The 802.11 specifications cover many Datalink variations: either be Infrastructure, using Access Points and briding across to other technologies, or Ad Hoc, where hosts discover each other and can talk if they are nearby. The contention for the channel (the radio frequency) can be either distributed using the Distributed Coordination Function, DCF, or centralized using the Point Coordination Function PCF. To support wide integation of WiFi into existing network infrastructure, it is designed to be, as much as possible, ethernet in the air, at least when used in the Infrastructure mode, and using the distributed contention model of DCF.

There are two problems that make wireless different then wired.

• The hidden substation problem.
• High error rate.

• Positive Acknowledgement. Every packet sent is positively acknowledged by the receiver. The next packet is not sent until receiving a positive acknowledgement for the previous packet.
• Channel clearning. A transmission begins with a RTS (Request to Send) and the destination or receiver responds with a CTS (Clear to Send). Then the data packets flow. For the channel is cleared by these two messages. All that hear the CTS squelch. This helps with the hidden substation problem.
• Channel reservation. Each packet has a NAV (Network Allocation Vector) containing a number X. The channel is reserved to the correspondents (the sender and receiver of this packet) for an additonal X milliseconds after this packet. Once you have the channel, you can hold it with the NAV. The last ACK contains NAV zero, to immediately release the channel.
• Packet numbering/Fragment numbering. Each packet has a sequence number with 4 bits of fragment number and 12 bits of sequence number. Packets with duplicate sequence or fragment can be discarded by the receiver. They resulted from a retransmission, and if the receiver already valid frame, it only needs to forward the frame once. A large frame can be divided into fragments which are sent and acknowledged sequentially. These will have the same sequence number but consecutive fragment numbers. The receiver must reassembly these before resend or bridgeing.

As for PCF, it is a polling, token-ring type communcation system.

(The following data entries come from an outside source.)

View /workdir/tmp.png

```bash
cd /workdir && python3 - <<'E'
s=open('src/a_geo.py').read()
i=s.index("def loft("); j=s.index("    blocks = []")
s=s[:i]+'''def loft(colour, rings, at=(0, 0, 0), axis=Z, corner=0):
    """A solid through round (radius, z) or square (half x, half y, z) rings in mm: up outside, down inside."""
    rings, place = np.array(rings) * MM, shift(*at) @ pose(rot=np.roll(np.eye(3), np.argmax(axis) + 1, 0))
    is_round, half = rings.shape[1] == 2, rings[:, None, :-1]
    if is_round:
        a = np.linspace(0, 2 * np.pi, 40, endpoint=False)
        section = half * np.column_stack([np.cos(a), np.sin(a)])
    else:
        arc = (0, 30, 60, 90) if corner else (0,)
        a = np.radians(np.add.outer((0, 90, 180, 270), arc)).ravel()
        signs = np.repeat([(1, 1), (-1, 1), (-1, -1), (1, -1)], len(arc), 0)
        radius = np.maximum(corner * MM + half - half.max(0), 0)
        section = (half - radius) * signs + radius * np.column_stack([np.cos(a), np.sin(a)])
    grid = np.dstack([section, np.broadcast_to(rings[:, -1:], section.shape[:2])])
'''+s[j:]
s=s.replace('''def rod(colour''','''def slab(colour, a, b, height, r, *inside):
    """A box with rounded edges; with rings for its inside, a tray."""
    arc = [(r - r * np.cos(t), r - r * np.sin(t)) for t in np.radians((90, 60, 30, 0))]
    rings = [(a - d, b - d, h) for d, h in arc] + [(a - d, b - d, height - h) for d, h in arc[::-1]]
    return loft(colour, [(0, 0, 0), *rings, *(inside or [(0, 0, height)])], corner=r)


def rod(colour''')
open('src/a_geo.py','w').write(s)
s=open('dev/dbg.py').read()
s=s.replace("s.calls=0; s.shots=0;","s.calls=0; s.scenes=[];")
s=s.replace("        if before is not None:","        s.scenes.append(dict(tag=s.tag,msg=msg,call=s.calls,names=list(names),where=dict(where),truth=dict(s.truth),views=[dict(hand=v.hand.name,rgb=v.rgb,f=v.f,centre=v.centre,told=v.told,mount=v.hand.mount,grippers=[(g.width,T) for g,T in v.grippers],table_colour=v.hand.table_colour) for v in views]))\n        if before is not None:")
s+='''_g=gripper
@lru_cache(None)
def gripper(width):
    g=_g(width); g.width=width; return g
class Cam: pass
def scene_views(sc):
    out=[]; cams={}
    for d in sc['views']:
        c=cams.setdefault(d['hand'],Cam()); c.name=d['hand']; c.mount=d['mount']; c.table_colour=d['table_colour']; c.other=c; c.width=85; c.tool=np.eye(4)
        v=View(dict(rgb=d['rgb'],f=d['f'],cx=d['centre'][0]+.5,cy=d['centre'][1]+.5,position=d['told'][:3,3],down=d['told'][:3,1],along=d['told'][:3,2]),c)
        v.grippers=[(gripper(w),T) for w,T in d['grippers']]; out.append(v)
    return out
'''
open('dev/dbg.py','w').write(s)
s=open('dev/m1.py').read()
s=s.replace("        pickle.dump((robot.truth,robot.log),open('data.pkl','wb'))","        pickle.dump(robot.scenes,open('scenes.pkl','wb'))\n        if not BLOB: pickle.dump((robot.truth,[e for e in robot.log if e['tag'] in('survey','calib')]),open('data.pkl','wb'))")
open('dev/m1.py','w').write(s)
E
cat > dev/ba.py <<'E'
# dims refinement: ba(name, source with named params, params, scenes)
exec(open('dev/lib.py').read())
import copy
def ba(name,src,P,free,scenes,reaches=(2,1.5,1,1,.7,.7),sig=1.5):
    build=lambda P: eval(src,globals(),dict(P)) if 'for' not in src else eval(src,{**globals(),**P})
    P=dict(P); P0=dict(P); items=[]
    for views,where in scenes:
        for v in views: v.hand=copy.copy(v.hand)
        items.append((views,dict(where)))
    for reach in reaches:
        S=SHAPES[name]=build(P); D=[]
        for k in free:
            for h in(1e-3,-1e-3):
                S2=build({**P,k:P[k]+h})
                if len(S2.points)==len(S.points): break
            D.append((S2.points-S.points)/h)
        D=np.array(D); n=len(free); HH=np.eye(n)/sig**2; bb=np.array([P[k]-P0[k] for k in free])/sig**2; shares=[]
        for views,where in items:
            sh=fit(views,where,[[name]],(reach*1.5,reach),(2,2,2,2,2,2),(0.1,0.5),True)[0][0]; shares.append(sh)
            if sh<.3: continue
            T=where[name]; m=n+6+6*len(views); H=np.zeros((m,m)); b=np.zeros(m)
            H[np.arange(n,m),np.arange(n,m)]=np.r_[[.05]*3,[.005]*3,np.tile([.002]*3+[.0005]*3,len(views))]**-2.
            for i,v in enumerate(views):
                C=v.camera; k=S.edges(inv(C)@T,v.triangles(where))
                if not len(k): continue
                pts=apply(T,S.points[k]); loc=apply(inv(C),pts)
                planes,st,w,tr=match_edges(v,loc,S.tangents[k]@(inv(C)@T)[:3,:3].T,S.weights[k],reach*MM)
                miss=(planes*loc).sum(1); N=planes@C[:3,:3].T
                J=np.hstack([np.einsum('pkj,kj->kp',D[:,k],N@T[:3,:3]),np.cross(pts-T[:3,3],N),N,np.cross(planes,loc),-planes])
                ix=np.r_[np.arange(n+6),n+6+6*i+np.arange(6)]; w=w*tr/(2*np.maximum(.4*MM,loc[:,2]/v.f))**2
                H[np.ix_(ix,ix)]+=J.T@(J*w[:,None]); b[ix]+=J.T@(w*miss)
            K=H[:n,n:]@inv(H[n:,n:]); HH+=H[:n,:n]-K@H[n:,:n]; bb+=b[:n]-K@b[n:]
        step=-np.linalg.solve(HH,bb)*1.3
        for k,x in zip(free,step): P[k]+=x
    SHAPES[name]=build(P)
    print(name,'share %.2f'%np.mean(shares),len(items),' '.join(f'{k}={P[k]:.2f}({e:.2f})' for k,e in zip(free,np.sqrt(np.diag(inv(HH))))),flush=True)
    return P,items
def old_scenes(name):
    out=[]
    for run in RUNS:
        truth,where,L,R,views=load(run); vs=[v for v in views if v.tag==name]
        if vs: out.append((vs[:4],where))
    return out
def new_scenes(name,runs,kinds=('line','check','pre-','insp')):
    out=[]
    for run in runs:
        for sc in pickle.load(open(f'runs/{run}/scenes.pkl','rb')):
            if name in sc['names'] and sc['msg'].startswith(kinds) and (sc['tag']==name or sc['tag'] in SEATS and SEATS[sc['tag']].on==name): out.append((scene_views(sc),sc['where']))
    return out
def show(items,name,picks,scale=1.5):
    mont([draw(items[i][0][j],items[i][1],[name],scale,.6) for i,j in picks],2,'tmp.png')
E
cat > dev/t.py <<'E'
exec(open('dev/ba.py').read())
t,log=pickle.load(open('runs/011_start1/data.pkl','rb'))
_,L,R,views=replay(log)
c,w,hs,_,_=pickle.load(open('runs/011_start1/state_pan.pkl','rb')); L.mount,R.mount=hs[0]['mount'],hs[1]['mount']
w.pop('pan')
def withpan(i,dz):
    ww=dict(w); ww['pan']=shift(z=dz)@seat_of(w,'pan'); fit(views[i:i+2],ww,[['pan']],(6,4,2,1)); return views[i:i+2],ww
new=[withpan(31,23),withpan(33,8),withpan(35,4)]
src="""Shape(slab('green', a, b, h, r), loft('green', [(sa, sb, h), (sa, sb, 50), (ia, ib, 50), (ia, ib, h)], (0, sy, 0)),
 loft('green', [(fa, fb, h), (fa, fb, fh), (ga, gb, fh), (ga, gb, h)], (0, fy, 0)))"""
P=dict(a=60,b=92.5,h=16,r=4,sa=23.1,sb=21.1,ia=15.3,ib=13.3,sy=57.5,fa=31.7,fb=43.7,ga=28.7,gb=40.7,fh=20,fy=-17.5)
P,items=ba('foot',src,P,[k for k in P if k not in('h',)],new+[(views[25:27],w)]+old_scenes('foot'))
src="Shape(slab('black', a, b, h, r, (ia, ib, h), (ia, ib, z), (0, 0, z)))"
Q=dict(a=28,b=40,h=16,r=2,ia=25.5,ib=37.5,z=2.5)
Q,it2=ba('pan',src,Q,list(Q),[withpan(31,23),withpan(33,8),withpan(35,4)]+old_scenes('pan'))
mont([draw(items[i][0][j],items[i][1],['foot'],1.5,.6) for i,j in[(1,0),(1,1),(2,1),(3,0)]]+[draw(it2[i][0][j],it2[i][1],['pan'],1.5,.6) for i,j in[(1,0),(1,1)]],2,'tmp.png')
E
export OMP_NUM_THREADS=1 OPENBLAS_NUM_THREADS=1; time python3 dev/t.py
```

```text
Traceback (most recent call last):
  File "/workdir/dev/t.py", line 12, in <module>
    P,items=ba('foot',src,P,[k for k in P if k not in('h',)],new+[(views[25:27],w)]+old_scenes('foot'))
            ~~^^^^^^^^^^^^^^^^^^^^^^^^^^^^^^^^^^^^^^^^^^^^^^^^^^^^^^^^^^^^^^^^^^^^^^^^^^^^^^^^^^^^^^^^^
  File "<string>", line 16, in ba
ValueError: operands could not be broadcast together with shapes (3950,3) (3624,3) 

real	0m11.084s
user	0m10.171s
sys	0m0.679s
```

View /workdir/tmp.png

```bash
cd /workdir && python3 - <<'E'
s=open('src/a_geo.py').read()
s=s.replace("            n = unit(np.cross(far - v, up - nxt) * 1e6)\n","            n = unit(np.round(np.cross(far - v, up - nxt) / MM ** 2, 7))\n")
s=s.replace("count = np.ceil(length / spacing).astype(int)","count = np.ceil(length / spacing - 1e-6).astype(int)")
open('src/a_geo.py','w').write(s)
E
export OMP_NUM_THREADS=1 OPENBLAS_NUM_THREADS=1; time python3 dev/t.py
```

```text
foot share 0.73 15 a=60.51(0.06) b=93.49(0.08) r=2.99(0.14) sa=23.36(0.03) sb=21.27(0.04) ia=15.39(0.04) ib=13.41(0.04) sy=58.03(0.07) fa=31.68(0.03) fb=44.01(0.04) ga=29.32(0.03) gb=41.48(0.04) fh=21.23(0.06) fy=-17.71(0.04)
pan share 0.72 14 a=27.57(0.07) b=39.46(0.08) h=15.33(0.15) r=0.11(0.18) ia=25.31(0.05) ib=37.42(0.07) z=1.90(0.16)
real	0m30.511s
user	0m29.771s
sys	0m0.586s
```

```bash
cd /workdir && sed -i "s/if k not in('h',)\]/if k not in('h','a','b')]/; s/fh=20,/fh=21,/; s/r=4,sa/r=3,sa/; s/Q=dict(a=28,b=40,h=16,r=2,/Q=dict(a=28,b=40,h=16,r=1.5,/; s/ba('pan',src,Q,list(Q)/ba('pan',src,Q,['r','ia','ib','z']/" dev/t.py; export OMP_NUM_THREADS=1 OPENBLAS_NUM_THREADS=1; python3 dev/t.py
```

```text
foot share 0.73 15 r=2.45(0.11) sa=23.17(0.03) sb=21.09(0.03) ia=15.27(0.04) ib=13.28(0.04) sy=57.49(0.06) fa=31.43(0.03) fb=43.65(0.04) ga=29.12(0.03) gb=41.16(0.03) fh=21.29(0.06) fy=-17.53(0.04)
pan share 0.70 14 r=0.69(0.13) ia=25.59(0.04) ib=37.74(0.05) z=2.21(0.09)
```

It isn't used for the most popular WiFi configuration.

Physical Characteristics

802.11 defines many Level 1 variants. 802.11g is the new, high-speed Level 1 standard, versus 802.11b, the first generation WiFi. The radio frequency band is around 3 Gigahertz, same as a microwave oven. As you can see in your WiFi setup, there are channels within the band. These channels overlap so that at most 3 channels can be in use at the same time.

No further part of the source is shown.